Durability Assessment of Motors Based on Temperature and Power Data in Endurance Testing
Introduction
As EVs and industrial equipment continue to evolve toward higher performance, motors are required to operate reliably under high-load conditions for extended periods without failure. To ensure product reliability, durability testing under conditions close to actual use is essential. However, since motors are subject to various factors such as load fluctuations, temperature increases, and electrical stress, any one indicator can’t be used to accurately detect deterioration.
Challenges in motor durability testing
Motor durability testing involves the following challenges:
- Difficulty in detecting electrical changes (instantaneous fluctuations, harmonic distortion, and efficiency degradation).
- Difficulty in seeing the relationship between the motor’s electrical characteristics and temperature fluctuations in motor windings, housings, and peripheral equipment.
- Absence of a system for synchronized, long-term data collection.
Solution
By combining Hioki's high-precision power analyzers with temperature measurement loggers, motor durability testing can be conducted with a simple setup.
Using the LR8450 data logger, temperatures of peripheral equipment and components can be measured, while parameters of inverters and motors can be measured using the PW8001 or PW4001 power analyzers. The PW8001 and PW4001 power analyzers feature CAN output functionality, enabling measured parameters to be aggregated onto the LR8450 data logger via CAN communication* for synchronized measurements. If the inverter emulator also has CAN output functionality, control signals can be monitored with the data logger as well. By continuously and stably recording changes in power and temperature over an extended period, signs of motor deterioration can be swiftly detected.
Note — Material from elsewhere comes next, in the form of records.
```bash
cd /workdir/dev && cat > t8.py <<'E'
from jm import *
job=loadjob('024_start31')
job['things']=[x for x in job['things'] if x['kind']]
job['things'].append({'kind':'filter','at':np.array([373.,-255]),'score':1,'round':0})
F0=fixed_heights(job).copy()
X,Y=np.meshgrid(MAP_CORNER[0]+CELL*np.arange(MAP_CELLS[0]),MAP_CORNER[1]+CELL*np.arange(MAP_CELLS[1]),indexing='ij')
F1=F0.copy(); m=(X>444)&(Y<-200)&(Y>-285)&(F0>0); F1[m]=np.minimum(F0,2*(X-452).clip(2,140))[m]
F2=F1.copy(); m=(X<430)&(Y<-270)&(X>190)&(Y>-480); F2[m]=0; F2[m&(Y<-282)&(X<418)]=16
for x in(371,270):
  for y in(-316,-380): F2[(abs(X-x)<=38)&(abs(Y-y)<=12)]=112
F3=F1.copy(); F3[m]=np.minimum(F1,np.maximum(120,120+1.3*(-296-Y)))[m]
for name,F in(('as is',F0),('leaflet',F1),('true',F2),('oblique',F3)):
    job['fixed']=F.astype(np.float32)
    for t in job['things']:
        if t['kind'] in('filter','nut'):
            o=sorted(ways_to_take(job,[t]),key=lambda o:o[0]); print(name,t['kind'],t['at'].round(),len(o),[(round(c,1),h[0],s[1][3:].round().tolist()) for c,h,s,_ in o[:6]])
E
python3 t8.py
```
- *1:The CAN Unit U8555, an optional accessory for the LR8450, enables CAN data logging at intervals as fast as 10 ms.
Benefits of this solution
- Changes in voltage and current balance
- Subtle fluctuations in efficiency
- Trends in harmonic components
1. Continuous high-precision monitoring of motor electrical stress
- Motor winding temperatures
- Housing temperatures
- Temperatures of peripheral equipment, including bearings and cooling water
2. Accurate logging of temperature trends
- Event recording using the data logger’s trigger function
- Integrated analysis of data via CSV files
3. Correlation analysis of electrical and temperature data
Example measurement
Actual measurements were conducted using Hioki’s motor bench.
Layout
Motor temperature measurement points
List of equipment used
| Equipment Name | Quantity | Item Name |
|---|---|---|
| LR8450 | ×1 | MEMORY HiLOGGER |
| U8551 | ×1 | UNIVERSAL UNIT |
| thermocouple with shield | ×5 | ― |
| U8555 | ×1 | CAN UNIT |
| CAN cable | ×1 | ― |
| PW8001-13 | ×1 | POWER ANALYZER |
| U7005 | ×4 | 15MS/S INPUT UNIT |
| CT6904A | ×4 | CURRENT SENSOR |
DUT information
| Item | Details |
|---|---|
| Test Motor | Fuji Electric Co., Ltd. GNF2117A |
| Inverter | Myway Plus Inc. MWINV-5044-SIC SIC Vector Control |
Measurement Conditions
- Motor operated at a constant speed of 1000 rpm
- SiC inverter with a switching frequency of 10 kHz
- Data update rate of 10 ms
- Continuous operation is performed for approximately 2 hours
- Measurement parameters from the PW8001 are output via CAN and collected using the LR8450
Temperature measurement considerations
High-frequency switching in the inverter generates electromagnetic noise in its vicinity.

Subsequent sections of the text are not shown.